Mais en réalité, des failles commencent à apparaître dans la prospérité alimentée par le crédit qui a fait de l’immobilier le symbole national de la croissance soutenue. Différents facteurs de tension ou de déséquilibres sont apparus sur le marché immobilier ces derniers trimestres. En particulier, les volumes de transactions baissent, les stocks s’amplifient, les situations financières des promoteurs se dégradent. Les banques prêtent moins, et les finances des entreprises comme les projets de construction s’en ressentent. Les prix reculent. Divers éléments incitent à la prudence : le segment du haut standing a perdu de sa verve, les programmes accusent des retards de livraison, les projets ressorts golfiques sont au ralenti, les cours à la Bourse ne reflètent pas les fondamentaux des entreprises, les capitalisations fluctuent sensiblement, les investisseurs sont en attente d’une relance profonde du marché.  Aujourd’hui, les indicateurs sur le secteur immobilier font état d’un marché qui n’a pas encore retrouvé son embellie. Après cinq années de croissance approchant les deux chiffres, la progression du secteur du bâtiment est revenue à des taux de 3-4%. Un ralentissement imputable, d’une part, à la baisse de l’offre privée dans le segment du logement social et, d’autre part, au repli de la demande des non résidents et des investissements directs étrangers dans le segment de l’immobilier touristique et de luxe. Le tassement de l’activité dans le secteur s’est traduit par une décélération de l’encours des crédits immobiliers. Autant d’indices révélateurs de la persistance de facteurs de déséquilibres  tendant à conforter l’idée d’une bulle potentielle.

Au-delà de la morosité de la conjoncture immobilière, le plus inquiétant est le risque de déstabilisation des équilibres financiers des grands groupes immobiliers.
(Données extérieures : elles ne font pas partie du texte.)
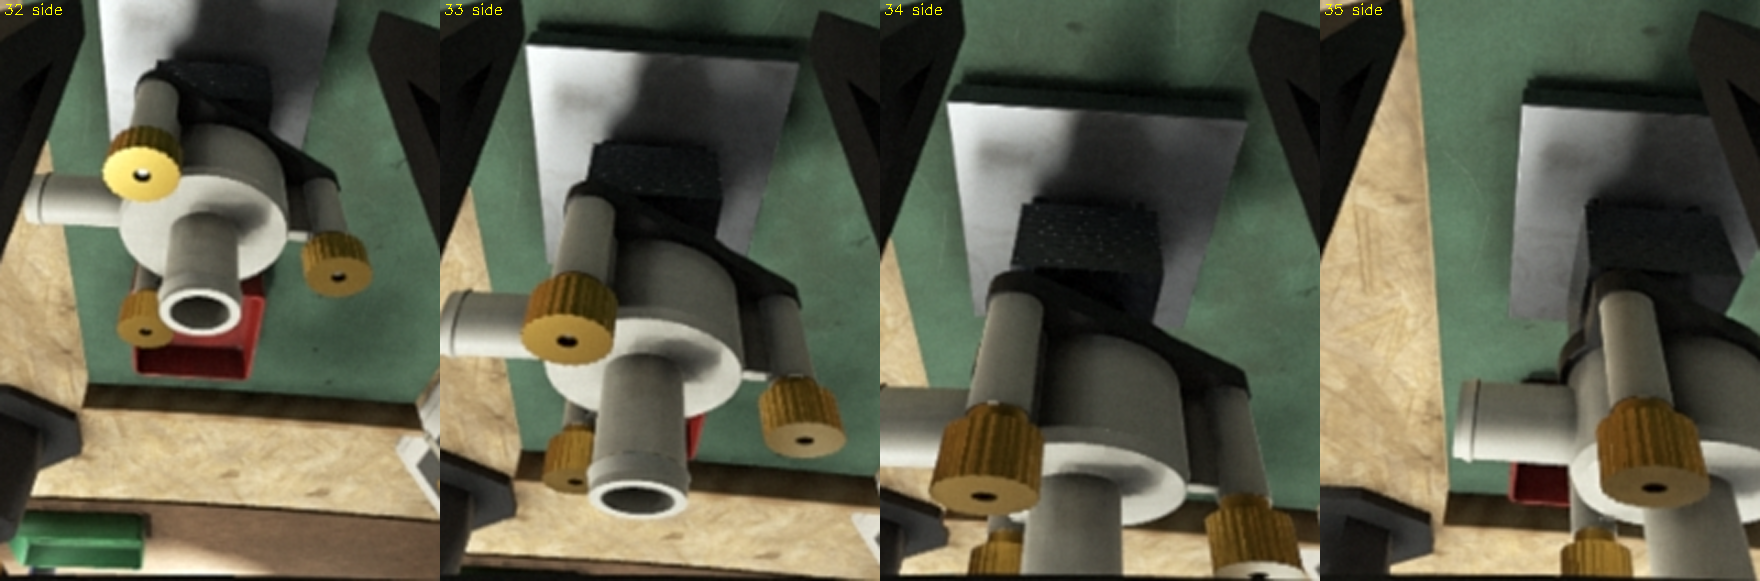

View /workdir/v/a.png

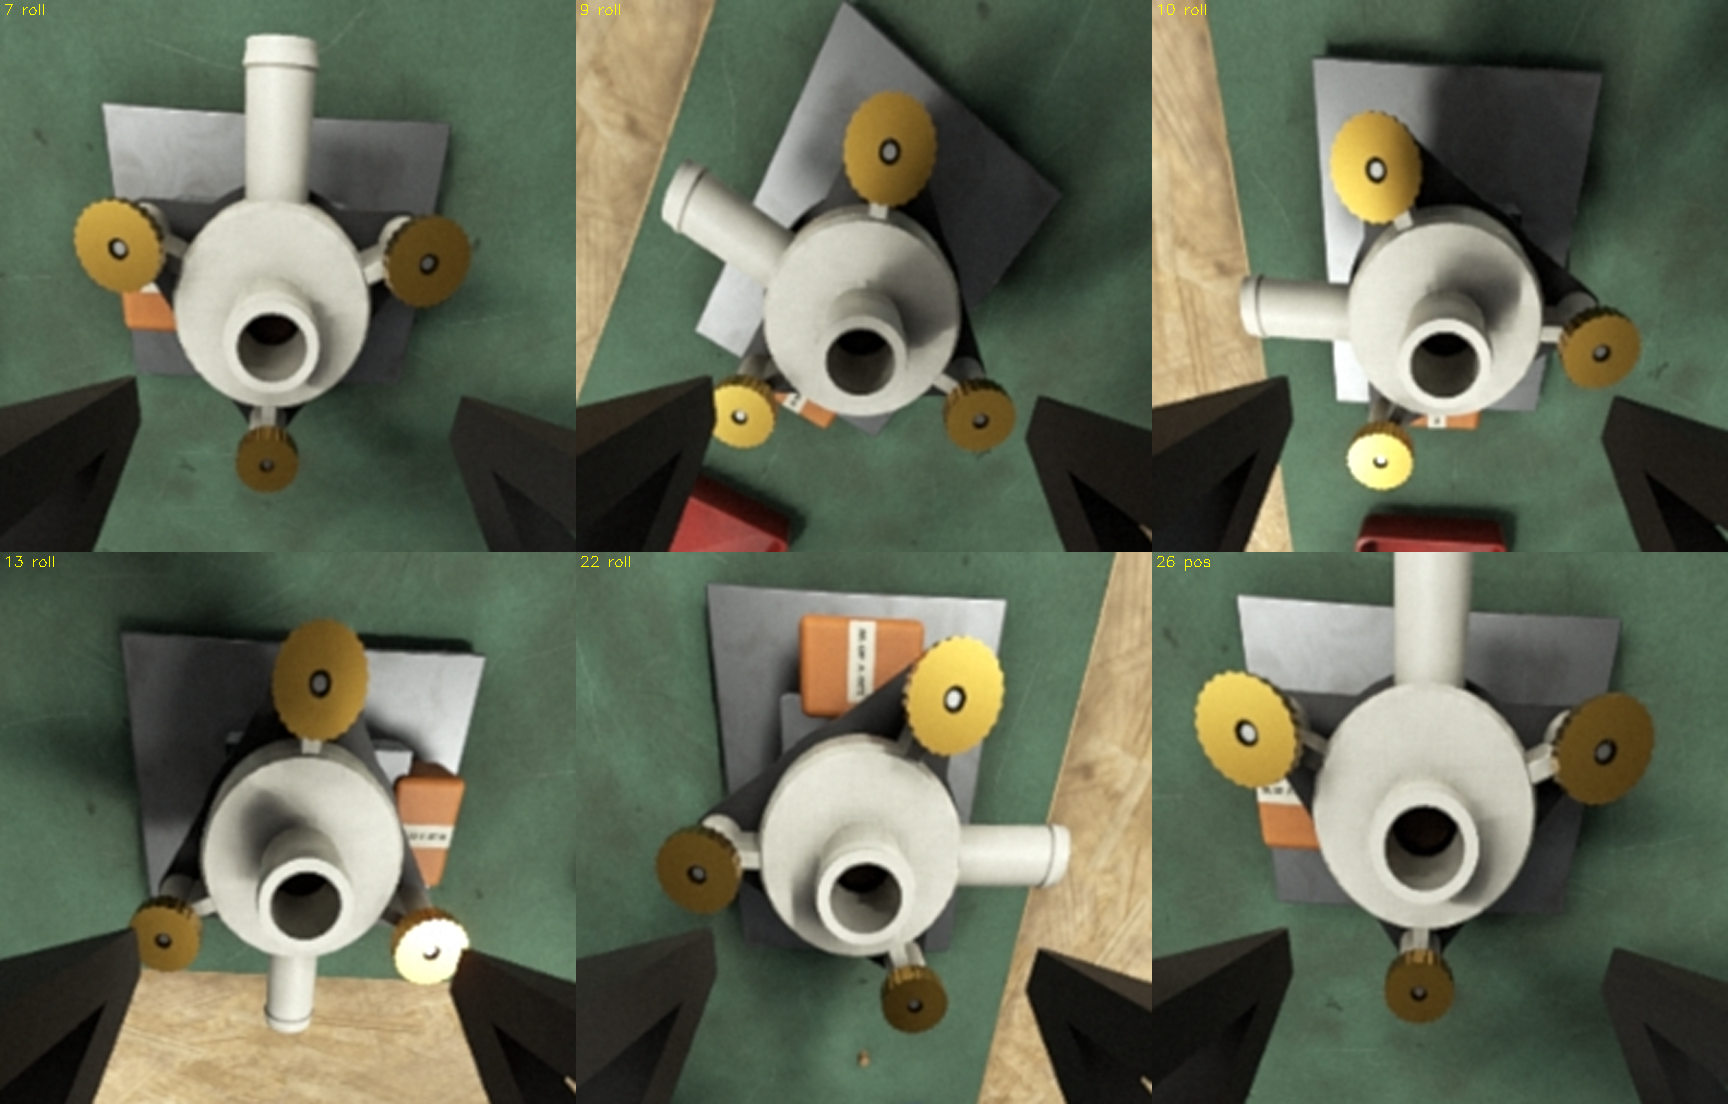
Une situation alimentée par des pratiques spéculatives peu soucieuses de rigueur dans le management des projets. Les ressources mobilisées ont été en grande partie affectées à l’acquisition de terrains dans les zones stratégiques des grandes villes, des retards dans la réalisation des projets, un manquement aux normes de qualité prescrites dans les contrats, une fuite en avant dans le lancement de nouveaux projets. Ces pratiques menacent d’impacter la stabilité du système financier. Le financement de l’économie immobilière s’appuie grandement sur le crédit bancaire. Les créances des banques ne peuvent faire l’objet d’un refinancement sur les marchés financiers via la titrisation. Cette technique est actuellement insuffisamment utilisée par les banques. Quand bien même le système financier national a relativement résisté à la crise, il n’est pas à l’abri de la fragilité des grands groupes immobiliers. C’est l’une des principales raisons qui ont conduit la Banque centrale a renforcer les conditions de la solvabilité des banques en portant le ratio de Bâle II à 11,8%, alors que les créances en souffrance sont en baisse et ne représentent plus que 5,3% du total des crédits. La stabilité financière impose une adéquation actif/passif équilibrée et soutenable à long terme. Ne faudrait-il pas préconiser une supervision prudentielle spécifique aux risques immobiliers, au-delà de l’approche trans-sectorielle de la supervision maco-prudentielle ? La persistance de certaines fragilités impose une obligation de vigilance. Bank Al-Maghrib envisage d’ailleurs de réviser son statut et la loi bancaire afin de renforcer les dispositifs de prévention et de gestion des crises systémiques. Rappelons que les lacunes des pratiques de supervision financière et les prises de risques excessives de certains acteurs financiers ont constitué l’une des principales causes de la crise financière du subprime.